Мы с мужем подумали: и вправду ведь! Нас самих никто из школы никогда не встречал, сами приходили, обед разогревали, ели, уроки делали, во двор гулять шли, в кружки. А что ж наш сын-то? Глупее нас? Или на улице война?
Вот стали они с Игорем из школы ходить. По дороге, конечно, то туда зайдут, то сюда, то на площадке в футбол поиграют, то в торговом центре пошляются (мы по телефону проверяли), ну так тут ничего удивительного, я сама с подружкой по два часа из школы, бывало, возвращалась, мы друг друга по три раза туда-сюда до парадной провожали, всё наговориться не могли. И наши так же. Потом то у них уроки делают (там дома всегда прабабушка старенькая, с трудом с постели встает), то у нас. Мы-то с мужем и старшей дочерью (она у меня уже взрослая совсем, 24 года, от первого брака) на работе, но я старалась всего приготовить, чтоб двум мальчишкам поесть хватило, да и с работы я прихожу довольно рано — между половиной шестого и шестью. Все хорошо шло.
Однажды только мама Игоря меня спросила: Лен, а сколько ты своему денег на обед даешь и вообще? Я говорю: ну, пятьдесят рублей на обед в школе каждый день и еще сто в неделю, типа на карман. Она говорит: странно, он такие дорогие вкусности иногда к нам приносит, меня-то дома нет, но он же у тебя — добрая душа и всегда не только Гарика, но и нашу бабушку угощает. Я у нее на столике упаковки видела… Мне бы тогда задуматься, но я отмахнулась: да мало ли, может, из дома взял, может, их самих угостил кто-то, а они со старушкой (много ли у нее в жизни радостей осталось?) поделились.

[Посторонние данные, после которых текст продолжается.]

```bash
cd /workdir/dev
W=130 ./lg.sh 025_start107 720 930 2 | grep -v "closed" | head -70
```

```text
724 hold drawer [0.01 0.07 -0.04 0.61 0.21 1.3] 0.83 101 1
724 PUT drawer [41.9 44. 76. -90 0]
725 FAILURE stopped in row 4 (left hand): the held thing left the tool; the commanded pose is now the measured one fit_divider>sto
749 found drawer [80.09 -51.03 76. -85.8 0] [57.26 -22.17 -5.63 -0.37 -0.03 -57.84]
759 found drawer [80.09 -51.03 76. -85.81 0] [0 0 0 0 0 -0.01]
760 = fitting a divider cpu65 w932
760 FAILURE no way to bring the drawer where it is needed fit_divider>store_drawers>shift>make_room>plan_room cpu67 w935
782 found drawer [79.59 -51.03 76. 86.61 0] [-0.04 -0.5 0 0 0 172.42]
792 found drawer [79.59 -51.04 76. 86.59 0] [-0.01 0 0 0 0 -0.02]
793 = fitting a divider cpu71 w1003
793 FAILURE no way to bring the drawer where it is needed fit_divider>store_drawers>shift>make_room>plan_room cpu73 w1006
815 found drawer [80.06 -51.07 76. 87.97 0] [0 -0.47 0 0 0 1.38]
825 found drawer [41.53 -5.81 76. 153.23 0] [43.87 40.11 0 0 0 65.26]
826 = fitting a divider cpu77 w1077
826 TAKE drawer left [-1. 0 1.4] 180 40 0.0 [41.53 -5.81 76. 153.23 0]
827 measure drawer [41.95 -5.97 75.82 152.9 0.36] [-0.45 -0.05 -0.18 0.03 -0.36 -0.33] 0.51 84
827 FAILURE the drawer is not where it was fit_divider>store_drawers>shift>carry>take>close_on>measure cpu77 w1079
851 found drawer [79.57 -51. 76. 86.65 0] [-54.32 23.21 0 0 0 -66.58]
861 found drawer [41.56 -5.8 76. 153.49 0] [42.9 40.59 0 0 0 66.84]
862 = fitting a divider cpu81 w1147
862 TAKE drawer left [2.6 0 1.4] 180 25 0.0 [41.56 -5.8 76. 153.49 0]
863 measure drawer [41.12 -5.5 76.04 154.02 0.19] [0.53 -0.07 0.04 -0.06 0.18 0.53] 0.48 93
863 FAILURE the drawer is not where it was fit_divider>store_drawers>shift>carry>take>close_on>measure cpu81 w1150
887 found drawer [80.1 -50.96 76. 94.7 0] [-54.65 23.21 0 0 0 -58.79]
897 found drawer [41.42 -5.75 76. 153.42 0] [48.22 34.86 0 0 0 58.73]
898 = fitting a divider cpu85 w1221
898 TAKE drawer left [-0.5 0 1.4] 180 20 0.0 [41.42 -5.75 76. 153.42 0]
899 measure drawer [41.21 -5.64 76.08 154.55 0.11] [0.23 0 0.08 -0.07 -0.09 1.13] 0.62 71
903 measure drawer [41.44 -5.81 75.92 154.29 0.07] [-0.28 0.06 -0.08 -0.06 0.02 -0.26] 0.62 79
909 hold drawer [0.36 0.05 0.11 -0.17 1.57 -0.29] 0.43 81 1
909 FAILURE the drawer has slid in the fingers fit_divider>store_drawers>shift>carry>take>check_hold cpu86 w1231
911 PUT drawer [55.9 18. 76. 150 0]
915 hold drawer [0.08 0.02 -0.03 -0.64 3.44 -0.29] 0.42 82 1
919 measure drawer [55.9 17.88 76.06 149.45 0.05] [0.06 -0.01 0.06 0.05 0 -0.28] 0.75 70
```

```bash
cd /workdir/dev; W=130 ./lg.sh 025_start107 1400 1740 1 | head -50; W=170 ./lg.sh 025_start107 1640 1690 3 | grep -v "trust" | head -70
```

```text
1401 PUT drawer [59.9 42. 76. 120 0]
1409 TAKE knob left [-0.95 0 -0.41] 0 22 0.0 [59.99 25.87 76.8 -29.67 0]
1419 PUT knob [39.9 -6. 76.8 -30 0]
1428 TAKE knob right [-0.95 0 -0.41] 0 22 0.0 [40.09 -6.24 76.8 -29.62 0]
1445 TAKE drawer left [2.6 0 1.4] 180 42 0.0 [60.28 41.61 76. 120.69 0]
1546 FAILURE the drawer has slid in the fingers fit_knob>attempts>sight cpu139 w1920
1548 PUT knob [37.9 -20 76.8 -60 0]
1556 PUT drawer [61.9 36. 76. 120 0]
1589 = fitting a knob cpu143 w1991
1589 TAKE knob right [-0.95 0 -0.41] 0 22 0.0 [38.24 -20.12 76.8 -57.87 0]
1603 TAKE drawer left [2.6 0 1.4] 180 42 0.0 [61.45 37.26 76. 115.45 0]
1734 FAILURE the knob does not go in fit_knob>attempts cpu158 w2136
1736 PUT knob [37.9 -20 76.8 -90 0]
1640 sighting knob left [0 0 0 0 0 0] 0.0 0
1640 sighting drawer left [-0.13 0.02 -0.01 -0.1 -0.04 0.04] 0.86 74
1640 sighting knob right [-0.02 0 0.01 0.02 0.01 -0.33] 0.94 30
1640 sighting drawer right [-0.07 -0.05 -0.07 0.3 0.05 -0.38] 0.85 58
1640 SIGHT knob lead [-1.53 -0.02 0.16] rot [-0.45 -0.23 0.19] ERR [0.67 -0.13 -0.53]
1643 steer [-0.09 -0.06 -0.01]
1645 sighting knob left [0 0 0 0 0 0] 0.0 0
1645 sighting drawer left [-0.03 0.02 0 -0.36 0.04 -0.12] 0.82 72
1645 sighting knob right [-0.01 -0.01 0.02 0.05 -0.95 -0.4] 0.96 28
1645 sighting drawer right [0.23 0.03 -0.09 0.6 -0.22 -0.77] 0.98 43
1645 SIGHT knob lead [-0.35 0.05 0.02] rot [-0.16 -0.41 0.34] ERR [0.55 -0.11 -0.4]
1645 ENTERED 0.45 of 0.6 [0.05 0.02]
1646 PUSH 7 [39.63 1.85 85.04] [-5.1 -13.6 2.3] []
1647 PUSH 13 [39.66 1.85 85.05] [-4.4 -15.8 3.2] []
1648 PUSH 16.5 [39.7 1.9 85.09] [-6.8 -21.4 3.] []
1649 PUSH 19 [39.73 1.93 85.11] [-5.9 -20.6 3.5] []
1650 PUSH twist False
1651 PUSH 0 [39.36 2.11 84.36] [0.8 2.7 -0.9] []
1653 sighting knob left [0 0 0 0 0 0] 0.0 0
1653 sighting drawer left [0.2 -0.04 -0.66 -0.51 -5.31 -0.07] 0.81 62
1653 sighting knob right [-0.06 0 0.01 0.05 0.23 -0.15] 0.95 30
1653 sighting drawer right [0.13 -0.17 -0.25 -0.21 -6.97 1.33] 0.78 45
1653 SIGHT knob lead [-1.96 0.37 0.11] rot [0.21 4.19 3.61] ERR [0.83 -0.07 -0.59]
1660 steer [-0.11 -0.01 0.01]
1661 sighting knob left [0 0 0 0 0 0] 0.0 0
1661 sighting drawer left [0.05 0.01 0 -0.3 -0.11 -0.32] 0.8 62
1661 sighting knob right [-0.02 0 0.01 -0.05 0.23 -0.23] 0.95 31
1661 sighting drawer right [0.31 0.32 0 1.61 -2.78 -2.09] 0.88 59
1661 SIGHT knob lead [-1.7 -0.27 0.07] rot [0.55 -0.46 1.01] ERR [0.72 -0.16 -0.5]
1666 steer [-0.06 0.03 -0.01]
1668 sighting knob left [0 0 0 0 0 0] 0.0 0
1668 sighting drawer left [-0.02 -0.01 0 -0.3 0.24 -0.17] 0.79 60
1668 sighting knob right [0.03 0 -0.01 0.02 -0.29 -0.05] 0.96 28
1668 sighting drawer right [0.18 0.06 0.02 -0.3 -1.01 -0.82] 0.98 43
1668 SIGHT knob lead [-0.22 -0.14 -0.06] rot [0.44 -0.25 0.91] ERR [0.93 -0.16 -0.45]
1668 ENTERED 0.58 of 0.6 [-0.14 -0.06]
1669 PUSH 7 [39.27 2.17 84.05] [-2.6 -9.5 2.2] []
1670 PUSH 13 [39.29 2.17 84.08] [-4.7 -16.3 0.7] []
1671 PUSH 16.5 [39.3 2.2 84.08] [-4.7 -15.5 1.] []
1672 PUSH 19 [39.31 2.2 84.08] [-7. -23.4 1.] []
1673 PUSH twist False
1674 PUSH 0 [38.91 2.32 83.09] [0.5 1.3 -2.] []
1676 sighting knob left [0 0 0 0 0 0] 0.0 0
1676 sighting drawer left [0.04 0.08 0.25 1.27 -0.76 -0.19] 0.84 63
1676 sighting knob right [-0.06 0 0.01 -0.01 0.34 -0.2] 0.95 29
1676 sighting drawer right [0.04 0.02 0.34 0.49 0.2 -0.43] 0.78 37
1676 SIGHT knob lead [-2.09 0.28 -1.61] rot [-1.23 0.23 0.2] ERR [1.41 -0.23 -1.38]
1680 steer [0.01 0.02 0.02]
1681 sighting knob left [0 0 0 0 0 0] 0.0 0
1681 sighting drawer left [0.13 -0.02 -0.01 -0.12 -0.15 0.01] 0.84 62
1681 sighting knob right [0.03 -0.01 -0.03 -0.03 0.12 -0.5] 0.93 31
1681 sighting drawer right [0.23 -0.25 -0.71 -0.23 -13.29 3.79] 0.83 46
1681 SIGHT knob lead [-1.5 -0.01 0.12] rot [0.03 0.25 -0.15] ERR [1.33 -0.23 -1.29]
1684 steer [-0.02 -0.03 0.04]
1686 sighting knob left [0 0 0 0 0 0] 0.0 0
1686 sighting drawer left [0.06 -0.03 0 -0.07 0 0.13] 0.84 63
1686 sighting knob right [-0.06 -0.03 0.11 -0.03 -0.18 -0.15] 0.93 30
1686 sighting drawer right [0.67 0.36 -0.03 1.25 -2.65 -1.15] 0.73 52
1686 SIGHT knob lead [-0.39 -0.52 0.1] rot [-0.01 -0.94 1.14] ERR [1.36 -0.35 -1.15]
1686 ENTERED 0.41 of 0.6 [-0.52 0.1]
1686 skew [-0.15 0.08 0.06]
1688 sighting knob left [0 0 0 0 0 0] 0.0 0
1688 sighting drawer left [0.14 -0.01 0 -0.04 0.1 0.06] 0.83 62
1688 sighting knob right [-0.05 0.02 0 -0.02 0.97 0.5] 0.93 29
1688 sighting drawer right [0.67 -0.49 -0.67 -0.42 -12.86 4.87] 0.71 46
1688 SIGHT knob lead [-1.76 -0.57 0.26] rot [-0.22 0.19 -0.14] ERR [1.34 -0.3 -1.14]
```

И вот однажды непоздним вечером (Александр как раз у Игоря был, фильм они какой-то договорились вместе посмотреть) — звонок в дверь. Открываю — стоит незнакомый мужик средних лет, приличный на вид, и заявляет мне так серьезно и грустно даже: вы меня не знаете, но я хочу с вами про вашего сына или внука, сероглазого мальчика лет так семи-восьми, поговорить… Вы представляете, как у меня сердце упало? Я его за рукав схватила и кричу: скажите сразу, он жив?!! Он аж шарахнулся: жив, жив, успокойтесь, а он разве сейчас не дома? Нет, говорю, у друга в гостях. Он говорит: ну тем лучше. Вы позволите мне войти? Или, если боитесь, поговорим на лестнице. Я говорю: да чего уж там, заходите. А у самой сердце как будто в ушах колотится.